Дойдя до остановки, я грустно выдохнула. Время приближалось к пяти часам.

— Не хочу расставаться.

— Всего два дня до вторника. Выучите брюшину.

— Обязательно. Михаил Иванович, а жене что скажете?

— Вы и о жене знаете?

— И о детях. — Кивнула я.

— Откуда информация? — Я лишь развела руками. Не сдаю свои источники по имени Даша. — Правду скажу. Что со студентами погулял.
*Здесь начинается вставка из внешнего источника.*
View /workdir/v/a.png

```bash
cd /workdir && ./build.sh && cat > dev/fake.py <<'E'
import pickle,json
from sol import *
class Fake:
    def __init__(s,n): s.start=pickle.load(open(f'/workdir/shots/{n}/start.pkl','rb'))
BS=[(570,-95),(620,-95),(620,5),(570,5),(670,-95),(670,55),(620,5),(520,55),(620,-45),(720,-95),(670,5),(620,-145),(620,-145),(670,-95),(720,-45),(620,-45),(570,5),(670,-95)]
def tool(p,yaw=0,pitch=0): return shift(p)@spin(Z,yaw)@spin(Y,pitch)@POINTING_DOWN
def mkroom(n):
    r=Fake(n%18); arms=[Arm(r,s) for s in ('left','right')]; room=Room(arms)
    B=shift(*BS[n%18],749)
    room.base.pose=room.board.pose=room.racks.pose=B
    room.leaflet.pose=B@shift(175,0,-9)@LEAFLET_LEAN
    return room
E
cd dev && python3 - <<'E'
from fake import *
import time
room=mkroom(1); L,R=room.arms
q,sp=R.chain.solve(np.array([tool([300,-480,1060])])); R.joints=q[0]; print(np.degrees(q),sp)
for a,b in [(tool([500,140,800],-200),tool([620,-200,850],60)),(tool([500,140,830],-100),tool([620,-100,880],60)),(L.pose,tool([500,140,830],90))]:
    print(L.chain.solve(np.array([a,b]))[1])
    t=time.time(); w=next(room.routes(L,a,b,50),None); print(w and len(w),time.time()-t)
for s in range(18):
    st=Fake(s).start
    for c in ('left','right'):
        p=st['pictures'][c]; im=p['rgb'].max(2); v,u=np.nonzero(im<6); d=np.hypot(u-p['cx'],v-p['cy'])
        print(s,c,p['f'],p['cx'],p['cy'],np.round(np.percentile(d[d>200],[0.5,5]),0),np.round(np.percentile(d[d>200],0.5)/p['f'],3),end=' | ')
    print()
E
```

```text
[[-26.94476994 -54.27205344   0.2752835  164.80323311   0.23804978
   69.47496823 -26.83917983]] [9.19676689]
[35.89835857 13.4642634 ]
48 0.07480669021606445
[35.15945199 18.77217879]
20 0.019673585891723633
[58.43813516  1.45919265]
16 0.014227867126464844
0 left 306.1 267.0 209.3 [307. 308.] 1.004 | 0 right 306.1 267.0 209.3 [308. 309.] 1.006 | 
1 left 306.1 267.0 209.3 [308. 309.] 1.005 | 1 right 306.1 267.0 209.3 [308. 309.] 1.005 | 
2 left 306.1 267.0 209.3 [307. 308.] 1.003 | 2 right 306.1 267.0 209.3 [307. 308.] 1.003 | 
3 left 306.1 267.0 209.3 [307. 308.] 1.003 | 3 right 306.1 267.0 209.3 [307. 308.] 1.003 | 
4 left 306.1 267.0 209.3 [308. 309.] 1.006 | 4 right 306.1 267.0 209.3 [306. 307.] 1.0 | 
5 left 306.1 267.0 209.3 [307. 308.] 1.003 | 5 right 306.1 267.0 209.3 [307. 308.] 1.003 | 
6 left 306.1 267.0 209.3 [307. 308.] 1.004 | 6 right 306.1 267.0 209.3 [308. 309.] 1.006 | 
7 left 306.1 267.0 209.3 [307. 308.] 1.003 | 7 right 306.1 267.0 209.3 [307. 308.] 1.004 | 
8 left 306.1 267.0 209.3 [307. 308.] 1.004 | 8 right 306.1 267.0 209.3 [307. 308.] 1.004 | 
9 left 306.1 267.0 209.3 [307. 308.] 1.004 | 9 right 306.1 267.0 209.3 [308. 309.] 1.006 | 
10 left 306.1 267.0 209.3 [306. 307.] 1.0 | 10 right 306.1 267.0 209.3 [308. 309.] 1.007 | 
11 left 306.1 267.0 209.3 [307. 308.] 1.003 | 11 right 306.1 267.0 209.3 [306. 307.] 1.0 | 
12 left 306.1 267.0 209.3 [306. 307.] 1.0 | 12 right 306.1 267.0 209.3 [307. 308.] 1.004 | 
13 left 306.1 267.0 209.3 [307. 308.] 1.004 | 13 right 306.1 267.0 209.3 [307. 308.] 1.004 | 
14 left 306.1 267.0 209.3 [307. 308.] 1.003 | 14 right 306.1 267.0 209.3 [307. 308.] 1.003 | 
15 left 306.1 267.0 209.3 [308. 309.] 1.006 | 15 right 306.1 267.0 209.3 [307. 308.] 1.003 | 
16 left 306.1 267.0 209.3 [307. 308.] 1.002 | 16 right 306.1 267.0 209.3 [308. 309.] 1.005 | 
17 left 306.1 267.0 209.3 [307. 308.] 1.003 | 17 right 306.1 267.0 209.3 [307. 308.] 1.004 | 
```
— Я во множественном числе?

— Упаси Бог! Вы в единственном мощнее атомного взрыва!

Я засмеялась. Молчание.

— Что ж, до вторника.

— До свидания. Спасибо за… чудесный день. — Я выдохнула, приподнялась на носочки и осторожно поцеловала его в щеку. Он сделал шаг назад.

— Только без этого.

— Извините. Не удержалась. — Он покачал головой, хотя особого осуждения во взгляде я не увидела. Подъехала моя маршрутка, и я заскочила в нее. Я чуть от восторга не сползла прямо по стеночке салона. Вот это да!